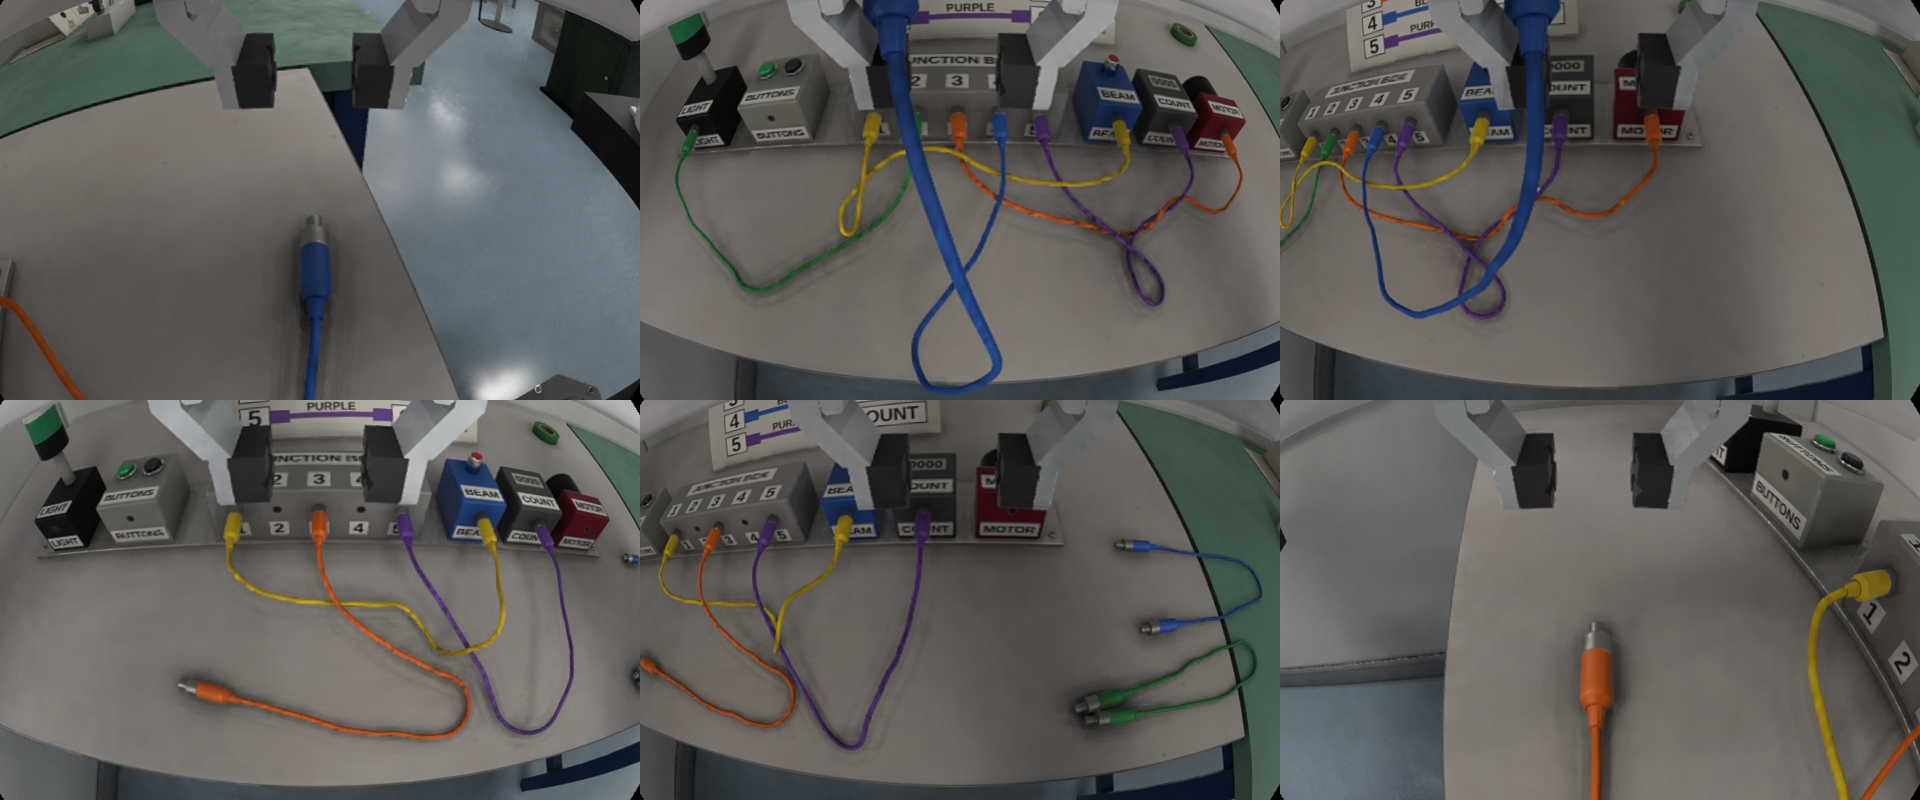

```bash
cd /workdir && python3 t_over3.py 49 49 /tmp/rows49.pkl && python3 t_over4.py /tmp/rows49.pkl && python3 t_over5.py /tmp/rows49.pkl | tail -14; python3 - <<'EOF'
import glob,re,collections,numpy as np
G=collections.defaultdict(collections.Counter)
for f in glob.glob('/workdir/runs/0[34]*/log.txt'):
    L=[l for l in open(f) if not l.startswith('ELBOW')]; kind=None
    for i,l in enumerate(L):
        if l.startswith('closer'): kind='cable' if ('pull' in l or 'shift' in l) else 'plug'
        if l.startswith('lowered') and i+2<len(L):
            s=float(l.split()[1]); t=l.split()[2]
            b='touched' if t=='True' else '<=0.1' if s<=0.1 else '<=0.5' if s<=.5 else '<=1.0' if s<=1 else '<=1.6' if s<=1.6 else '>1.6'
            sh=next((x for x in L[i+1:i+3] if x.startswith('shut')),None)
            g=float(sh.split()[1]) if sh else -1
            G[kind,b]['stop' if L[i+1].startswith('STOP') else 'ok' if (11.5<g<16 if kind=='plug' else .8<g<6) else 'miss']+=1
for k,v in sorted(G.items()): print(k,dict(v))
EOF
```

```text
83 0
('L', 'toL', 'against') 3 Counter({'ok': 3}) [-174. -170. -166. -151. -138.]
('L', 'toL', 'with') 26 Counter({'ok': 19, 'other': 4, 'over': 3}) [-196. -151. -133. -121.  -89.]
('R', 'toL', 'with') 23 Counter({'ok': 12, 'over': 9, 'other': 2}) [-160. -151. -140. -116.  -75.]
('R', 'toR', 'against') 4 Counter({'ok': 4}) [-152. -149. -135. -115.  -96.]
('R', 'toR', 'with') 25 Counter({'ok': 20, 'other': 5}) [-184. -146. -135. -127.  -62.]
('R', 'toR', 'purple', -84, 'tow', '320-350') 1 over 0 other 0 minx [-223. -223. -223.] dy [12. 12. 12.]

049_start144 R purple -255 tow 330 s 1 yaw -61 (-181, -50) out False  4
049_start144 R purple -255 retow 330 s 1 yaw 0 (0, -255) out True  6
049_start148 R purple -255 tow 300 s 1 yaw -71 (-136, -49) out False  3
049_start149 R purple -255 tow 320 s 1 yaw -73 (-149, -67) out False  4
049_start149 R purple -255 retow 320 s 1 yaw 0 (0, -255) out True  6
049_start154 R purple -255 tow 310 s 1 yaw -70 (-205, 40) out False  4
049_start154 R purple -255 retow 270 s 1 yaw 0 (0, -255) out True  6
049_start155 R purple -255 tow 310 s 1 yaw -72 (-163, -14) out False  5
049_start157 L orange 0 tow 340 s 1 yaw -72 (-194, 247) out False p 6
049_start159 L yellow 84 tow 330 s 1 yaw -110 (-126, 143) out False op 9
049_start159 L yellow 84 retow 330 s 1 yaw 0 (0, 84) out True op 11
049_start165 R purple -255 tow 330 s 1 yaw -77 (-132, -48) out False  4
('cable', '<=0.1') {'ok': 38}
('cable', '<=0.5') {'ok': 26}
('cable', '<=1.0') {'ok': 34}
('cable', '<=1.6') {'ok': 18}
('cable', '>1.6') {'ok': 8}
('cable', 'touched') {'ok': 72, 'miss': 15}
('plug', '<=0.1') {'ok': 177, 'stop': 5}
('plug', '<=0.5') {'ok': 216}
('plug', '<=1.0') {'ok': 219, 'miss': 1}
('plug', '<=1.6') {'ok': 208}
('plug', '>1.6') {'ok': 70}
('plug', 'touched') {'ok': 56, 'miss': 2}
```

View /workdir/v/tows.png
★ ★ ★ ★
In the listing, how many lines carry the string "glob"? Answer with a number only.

2